As noted by Fassbender, there is considerable histological evidence of stromal abnormalities 64. Significant differences in cell cycle related gene products were found in synovial stroma and lining cells in tissues from RA patients with active compared to quiescent disease 103. RA synovial tissues obtained by arthroscopic biopsy before and 10 months after adalimumab treatment were analyzed by western blot and histochemistry with antibodies to phosphorylated Smad1-5-8.9 73. A variety of p-Smad positive mesenchymal appearing cells were identified in synovial sections located around blood vessels (pericytes?) and in the stroma. The mononuclear cells in the pretreatment biopsies were reduced after anti-TNF therapy, but Smad staining was unchanged. Joint inflammation usually recurs soon after stopping anti-TNF agents. Is that because even after anti-inflammatory treatment a unique stromal environment remains, which attracts and retains inflammatory and immunological cells; a view championed by Buckley and Salmon 104? If this were the case, then therapies that modify the mesenchymal elements of the synovium will be needed.

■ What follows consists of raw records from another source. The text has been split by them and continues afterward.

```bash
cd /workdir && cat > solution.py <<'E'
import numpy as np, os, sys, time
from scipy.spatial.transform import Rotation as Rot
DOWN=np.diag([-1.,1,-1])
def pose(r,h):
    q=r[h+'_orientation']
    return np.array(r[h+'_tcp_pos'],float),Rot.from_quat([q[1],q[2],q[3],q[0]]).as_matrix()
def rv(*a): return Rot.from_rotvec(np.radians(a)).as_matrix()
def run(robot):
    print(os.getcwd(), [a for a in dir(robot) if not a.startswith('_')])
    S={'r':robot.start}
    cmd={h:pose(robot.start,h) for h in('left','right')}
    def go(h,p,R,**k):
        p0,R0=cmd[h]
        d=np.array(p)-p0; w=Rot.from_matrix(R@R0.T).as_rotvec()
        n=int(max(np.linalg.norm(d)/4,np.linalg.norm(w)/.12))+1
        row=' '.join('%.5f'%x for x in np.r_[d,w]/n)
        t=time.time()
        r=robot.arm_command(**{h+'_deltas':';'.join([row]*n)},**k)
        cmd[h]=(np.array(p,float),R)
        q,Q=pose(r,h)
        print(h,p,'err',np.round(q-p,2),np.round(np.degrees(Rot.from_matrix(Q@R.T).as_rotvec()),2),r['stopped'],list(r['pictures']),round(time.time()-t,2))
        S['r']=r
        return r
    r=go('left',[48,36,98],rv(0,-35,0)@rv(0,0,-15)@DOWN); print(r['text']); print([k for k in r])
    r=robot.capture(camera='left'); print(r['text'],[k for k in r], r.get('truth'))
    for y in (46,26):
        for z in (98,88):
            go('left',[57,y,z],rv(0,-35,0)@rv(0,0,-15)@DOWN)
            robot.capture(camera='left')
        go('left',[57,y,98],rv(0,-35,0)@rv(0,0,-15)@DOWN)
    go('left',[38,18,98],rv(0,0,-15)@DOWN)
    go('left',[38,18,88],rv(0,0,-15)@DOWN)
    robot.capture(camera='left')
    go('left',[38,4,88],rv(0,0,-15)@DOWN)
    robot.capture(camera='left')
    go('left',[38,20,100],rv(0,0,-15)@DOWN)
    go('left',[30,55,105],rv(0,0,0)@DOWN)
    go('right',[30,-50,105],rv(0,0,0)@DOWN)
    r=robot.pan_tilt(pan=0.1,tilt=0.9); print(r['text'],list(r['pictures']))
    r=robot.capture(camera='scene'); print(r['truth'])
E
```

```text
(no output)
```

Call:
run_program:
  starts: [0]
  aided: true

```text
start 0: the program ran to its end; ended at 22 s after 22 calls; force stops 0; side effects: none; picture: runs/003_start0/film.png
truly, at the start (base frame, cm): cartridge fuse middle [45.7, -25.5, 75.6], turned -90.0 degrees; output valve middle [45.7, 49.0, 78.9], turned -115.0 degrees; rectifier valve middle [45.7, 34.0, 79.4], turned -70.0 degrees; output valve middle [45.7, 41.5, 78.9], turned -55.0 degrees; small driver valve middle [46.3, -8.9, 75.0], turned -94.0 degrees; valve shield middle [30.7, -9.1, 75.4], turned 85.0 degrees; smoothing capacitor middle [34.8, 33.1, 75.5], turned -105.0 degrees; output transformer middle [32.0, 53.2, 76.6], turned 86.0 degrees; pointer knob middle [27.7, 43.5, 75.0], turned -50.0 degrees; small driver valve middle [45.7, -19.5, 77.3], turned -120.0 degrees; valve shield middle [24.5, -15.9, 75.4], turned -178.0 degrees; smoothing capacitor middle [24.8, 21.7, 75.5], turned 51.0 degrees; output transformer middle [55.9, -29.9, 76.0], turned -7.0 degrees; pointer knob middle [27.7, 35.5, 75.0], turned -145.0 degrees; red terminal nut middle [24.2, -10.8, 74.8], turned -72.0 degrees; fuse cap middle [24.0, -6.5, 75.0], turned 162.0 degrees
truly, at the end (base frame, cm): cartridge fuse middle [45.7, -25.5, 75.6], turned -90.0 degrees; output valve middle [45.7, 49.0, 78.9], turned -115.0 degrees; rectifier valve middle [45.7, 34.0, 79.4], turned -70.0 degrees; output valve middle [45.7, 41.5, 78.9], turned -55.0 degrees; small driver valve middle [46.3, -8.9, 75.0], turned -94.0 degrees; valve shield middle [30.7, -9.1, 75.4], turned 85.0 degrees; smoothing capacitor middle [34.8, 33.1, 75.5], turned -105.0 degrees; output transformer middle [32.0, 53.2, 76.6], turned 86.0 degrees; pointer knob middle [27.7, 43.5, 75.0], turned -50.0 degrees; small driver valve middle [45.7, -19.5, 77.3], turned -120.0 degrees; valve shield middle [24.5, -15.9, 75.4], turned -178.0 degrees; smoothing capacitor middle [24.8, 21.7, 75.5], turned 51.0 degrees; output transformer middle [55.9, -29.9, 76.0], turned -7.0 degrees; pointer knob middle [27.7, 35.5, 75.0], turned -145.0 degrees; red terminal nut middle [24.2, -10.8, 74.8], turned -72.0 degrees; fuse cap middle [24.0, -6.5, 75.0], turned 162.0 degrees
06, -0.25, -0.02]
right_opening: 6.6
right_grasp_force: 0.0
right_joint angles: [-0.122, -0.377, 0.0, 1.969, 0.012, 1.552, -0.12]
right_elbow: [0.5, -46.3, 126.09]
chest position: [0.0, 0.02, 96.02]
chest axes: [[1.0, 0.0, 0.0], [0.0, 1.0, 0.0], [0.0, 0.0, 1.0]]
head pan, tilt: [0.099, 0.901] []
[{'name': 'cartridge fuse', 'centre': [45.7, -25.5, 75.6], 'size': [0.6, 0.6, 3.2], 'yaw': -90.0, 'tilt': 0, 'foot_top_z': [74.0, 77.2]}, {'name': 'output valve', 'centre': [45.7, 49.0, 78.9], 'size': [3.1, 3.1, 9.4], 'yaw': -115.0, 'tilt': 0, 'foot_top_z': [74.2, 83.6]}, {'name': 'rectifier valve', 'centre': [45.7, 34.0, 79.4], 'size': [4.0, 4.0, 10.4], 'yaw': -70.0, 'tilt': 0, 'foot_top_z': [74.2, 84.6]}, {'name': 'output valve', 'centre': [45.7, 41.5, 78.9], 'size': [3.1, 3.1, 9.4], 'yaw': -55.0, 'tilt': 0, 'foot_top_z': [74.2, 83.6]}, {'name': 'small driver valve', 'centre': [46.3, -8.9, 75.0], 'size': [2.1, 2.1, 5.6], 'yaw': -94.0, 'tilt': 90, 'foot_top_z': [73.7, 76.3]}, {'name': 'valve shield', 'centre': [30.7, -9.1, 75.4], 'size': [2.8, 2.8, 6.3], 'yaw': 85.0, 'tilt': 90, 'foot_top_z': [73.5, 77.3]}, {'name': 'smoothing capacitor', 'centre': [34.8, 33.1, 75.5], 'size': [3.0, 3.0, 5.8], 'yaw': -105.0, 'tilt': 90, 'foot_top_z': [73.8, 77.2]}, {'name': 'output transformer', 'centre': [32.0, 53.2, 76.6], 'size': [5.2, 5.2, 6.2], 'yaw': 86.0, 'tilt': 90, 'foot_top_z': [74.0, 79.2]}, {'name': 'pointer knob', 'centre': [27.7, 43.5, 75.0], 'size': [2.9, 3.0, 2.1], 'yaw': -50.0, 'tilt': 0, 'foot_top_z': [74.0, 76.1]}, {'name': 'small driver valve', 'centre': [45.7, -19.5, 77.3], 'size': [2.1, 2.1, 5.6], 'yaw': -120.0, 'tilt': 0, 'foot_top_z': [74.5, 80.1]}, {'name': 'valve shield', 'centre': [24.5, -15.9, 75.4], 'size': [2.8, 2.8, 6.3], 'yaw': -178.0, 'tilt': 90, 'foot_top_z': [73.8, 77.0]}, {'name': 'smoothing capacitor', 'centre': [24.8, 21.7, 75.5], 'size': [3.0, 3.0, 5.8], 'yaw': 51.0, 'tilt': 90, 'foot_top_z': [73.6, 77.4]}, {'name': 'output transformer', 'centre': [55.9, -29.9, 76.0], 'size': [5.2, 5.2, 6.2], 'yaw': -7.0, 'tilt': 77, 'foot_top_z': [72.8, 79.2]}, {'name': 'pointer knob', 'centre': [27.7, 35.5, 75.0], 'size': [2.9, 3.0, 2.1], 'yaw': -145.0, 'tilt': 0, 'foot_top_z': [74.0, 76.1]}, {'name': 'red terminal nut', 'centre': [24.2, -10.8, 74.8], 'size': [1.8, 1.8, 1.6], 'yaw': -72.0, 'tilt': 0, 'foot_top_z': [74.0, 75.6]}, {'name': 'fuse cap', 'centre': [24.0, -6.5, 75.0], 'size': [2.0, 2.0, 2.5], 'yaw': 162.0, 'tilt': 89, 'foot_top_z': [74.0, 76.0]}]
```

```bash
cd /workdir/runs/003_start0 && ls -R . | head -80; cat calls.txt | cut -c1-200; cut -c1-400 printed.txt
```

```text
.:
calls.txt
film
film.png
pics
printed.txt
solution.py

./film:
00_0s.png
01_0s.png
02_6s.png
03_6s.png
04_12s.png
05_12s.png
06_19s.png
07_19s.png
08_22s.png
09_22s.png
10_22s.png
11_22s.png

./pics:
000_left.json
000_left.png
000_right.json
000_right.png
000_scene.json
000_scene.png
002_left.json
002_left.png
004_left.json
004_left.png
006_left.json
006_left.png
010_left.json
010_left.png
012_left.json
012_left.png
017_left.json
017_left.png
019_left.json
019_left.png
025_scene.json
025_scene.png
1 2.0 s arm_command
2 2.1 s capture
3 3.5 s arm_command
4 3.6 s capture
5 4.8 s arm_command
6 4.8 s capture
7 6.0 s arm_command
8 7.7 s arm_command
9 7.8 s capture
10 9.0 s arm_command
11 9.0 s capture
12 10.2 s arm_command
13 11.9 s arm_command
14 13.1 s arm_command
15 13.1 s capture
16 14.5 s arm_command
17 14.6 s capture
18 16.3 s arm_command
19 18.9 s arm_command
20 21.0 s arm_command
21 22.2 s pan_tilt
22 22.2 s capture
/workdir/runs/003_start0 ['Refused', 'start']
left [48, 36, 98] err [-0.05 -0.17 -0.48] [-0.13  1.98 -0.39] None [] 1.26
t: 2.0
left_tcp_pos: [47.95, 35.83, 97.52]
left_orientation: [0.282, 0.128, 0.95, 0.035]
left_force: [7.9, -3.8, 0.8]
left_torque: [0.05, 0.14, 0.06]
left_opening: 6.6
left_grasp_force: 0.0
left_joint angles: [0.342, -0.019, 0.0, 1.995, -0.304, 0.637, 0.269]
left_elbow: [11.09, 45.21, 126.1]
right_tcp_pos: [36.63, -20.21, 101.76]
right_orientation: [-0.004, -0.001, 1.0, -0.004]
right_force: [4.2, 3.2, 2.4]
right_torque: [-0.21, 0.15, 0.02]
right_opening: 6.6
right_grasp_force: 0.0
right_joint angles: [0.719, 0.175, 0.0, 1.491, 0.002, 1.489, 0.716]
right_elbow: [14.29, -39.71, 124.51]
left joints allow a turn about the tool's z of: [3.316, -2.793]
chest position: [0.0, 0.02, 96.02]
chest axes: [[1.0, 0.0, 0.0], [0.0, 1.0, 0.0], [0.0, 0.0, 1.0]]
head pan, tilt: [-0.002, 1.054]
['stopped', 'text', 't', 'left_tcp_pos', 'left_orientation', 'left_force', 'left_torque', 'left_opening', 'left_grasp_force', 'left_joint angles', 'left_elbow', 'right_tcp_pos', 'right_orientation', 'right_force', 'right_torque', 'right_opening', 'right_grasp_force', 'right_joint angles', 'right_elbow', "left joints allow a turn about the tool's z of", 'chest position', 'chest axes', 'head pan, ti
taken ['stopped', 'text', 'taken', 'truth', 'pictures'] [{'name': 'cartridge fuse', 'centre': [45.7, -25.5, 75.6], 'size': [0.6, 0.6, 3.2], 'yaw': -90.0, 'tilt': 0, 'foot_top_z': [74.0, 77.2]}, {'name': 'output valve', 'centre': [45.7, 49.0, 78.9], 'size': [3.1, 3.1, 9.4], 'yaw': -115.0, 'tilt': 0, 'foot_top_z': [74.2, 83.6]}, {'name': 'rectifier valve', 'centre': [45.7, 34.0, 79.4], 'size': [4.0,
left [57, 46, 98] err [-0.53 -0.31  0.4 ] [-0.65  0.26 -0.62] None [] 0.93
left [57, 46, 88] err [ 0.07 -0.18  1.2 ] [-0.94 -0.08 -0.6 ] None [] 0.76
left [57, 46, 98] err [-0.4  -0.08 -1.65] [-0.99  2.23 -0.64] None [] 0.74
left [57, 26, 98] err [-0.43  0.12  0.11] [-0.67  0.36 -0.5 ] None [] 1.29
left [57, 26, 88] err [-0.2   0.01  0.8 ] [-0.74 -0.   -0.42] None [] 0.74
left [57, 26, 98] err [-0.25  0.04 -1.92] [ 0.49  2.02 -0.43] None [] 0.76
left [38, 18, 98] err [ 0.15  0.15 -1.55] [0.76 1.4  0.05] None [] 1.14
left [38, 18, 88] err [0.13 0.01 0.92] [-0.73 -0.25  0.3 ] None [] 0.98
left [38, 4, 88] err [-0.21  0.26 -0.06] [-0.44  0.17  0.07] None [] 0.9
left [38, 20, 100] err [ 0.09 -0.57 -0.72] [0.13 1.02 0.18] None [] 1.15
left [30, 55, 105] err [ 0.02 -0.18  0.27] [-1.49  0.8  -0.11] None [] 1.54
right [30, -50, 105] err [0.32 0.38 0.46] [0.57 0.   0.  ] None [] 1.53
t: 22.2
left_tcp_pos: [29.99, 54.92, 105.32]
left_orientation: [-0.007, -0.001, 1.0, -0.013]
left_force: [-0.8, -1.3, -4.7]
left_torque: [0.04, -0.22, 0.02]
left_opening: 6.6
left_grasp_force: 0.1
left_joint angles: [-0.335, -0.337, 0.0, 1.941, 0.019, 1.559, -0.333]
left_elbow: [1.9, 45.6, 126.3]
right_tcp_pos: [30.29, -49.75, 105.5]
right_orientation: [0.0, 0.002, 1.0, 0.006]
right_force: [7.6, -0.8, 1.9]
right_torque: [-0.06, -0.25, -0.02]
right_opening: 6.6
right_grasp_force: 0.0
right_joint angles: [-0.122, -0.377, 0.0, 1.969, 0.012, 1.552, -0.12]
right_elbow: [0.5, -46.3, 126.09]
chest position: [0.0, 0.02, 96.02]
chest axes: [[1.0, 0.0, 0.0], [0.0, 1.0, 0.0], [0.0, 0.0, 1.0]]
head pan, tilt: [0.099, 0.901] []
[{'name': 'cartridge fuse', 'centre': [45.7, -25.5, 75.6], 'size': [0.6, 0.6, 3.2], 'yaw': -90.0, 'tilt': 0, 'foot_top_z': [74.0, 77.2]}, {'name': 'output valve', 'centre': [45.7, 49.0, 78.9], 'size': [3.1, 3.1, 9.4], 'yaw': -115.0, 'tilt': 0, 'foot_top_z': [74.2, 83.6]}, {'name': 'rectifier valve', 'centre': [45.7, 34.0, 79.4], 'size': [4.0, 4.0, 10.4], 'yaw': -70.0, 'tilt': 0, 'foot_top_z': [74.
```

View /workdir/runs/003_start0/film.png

This review is meant to introduce the rheumatological community to a rapidly emerging area of great biological and medical interest. References were not selected for the cognoscenti and are not comprehensive. Rather they were chosen to stimulate the reader unfamiliar with this area of inquiry. Thus, many are recent reviews or commentaries. Only time will tell how these concepts of the stroma and EMT will influence future thinking about the pathogenesis and treatment of rheumatic diseases. But new viewpoints are always worth considering, for as John Maynard Keynes famously said, "the difficulty lies not so much in developing new ideas, as in escaping from the old ones."

αSMA = alpha smooth muscle actin; BMP = bone morphogenic protein; CAF = cancer associated fibroblast; ECM = extracellular matrix; EMT = epithelial-mesenchymal transition; FLS = fibroblast-like synoviocyte; FSP-1 = fibroblast specific protein 1; MMP = matrix metalloproteinase; MPC = mesenchymal progenitor cell; MSC = mesenchymal stem cell; RA = rheumatoid arthritis; RTE = renal tubular epithelium; SDF = stromal derived factor; SSc = systemic sclerosis; TGF = transforming growth factor; TNF = tumor necrosis factor.

The authors declare that they have no competing interests.